Антония осмотрела и одобрила.
Да, подходит. У вас очень хорошо получилось, Ольга Дмитриевна, кивнула она без улыбки.
Дальше я пошла в гостиную ожидать, а Антония отправилась одевать Софью Людвиговну. Я не рискнула садиться в кресло, чтобы не помять платье, просто взяла книгу и встала с ней под зажжённой Антонией магической люстрой. Книга была об истории здешней России потому что нужно же знать, что тут и как. Я как раз осознала, что здесь были свои великие Пётр и Екатерина, когда появилась Софья Людвиговна. В чёрном шёлковом платье и с умопомрачительными украшениями как всегда, величественна. Опиралась она на уже знакомую мне трость с серебряным наконечником.
Вы хорошо выглядите, Ольга Дмитриевна, сообщила она мне. Пойдёмте же, пора ехать.
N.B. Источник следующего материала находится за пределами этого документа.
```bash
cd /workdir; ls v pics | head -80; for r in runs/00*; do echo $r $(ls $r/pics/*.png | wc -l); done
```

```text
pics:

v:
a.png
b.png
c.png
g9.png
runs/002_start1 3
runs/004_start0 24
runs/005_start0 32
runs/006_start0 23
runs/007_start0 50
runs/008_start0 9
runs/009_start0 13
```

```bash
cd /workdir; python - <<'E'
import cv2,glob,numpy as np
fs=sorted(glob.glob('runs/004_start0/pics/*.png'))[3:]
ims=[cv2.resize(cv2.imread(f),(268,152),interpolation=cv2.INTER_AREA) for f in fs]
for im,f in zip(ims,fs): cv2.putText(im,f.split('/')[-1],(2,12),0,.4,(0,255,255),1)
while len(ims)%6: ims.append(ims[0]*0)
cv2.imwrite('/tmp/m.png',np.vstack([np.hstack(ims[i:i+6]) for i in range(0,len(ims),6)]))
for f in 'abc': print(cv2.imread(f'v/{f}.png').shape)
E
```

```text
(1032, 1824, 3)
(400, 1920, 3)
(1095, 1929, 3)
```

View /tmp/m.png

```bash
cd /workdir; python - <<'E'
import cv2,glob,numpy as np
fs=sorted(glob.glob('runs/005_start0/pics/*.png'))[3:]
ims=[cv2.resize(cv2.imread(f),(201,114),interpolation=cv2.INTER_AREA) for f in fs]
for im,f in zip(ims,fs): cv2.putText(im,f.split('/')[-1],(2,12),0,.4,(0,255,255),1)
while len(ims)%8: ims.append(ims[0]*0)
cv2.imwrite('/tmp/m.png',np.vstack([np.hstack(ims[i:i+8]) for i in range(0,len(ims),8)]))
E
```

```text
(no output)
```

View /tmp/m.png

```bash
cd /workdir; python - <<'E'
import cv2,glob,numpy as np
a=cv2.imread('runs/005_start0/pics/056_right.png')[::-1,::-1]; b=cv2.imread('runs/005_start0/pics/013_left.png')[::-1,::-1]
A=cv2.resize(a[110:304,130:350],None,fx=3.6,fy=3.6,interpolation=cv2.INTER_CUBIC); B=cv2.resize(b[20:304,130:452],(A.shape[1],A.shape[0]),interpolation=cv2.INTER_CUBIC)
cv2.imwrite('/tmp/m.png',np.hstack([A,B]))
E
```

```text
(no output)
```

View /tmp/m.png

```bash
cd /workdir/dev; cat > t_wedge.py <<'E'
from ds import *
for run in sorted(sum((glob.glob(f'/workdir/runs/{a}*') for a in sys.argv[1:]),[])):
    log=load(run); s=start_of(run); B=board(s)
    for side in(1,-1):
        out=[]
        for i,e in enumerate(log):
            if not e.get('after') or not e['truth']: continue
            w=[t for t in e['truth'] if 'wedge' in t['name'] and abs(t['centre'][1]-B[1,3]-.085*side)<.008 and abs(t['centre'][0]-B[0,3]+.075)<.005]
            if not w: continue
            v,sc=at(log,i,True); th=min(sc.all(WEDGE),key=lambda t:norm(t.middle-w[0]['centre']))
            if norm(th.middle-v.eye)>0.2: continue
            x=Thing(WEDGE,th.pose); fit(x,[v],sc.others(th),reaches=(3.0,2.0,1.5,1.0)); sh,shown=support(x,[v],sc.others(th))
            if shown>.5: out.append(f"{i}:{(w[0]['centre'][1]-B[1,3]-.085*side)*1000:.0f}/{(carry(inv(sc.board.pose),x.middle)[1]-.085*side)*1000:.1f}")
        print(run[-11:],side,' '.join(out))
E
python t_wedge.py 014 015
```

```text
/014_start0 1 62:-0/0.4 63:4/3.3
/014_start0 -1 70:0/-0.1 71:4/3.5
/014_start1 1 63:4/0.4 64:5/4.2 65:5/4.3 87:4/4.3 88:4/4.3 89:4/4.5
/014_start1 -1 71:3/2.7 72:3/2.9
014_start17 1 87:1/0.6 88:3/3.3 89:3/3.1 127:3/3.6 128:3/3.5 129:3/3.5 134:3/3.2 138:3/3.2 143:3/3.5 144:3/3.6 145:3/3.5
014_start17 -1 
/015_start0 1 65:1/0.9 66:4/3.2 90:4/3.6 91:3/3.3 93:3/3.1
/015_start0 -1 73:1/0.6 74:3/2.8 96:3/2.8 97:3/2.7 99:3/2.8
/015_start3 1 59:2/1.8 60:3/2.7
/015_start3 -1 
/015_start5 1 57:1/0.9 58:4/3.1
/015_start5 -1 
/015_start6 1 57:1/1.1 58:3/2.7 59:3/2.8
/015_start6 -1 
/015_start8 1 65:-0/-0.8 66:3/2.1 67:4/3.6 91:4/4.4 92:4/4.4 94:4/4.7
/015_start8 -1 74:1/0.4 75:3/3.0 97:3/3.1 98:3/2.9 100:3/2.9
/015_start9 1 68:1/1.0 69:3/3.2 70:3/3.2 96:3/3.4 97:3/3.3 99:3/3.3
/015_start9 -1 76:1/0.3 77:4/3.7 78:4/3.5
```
Я подхватила мешочек, в котором были мои бальные туфли, и ещё сумочка из ткани от платья с перчатками, платочком, маленьким зеркальцем и веером, два последних предмета купили у китайцев на ярмарке в прошлое воскресенье. Хозяйка сказала, что в бальной зале затруднительно выжить без веера, ибо очень душно, я поверила. У неё самой был великолепный веер из чёрных страусовых перьев на планках из панциря черепахи, Антония везла его в специальной шкатулке.
О да, Антония отправлялась сопровождать нас. Ни в театр, ни в гости она с нами не ездила, а тут поехала. Села в экипаже напротив нас и велела Афанасию трогать.
Мы приехали в ту часть города, где я в этой реальности ещё не бывала. Но узнала дом с якорем на крыше потому что у нас тоже есть такой. Не просто дом, а целая усадьба с несколькими домами, разбросанными по парку, и если у меня дома главный дом не сохранился, то здесь стоит, целёхонек. Видимо, здешний Владимир Платонович, как и наш, домашний, тоже любит живопись, собирает картины и построил целый отдельный дом под картинную галерею.
Впрочем, прибыли мы не в галерею, а как раз в главный, не сохранившийся в моей реальности дом. Нас встретили, приветствовали, пригласили в комнату, где можно было переодеться. Оставить платки и шубы, снять сапоги, причесаться, надеть бальные перчатки. Тут я поняла, для чего нужна Антония она помогла Софье Людвиговне, а потом и мне сменить уличную обувь на бальную. Я толком не могла согнуться в корсете, а хозяйка вообще уже почти не сгибалась, Антония помогала ей всегда.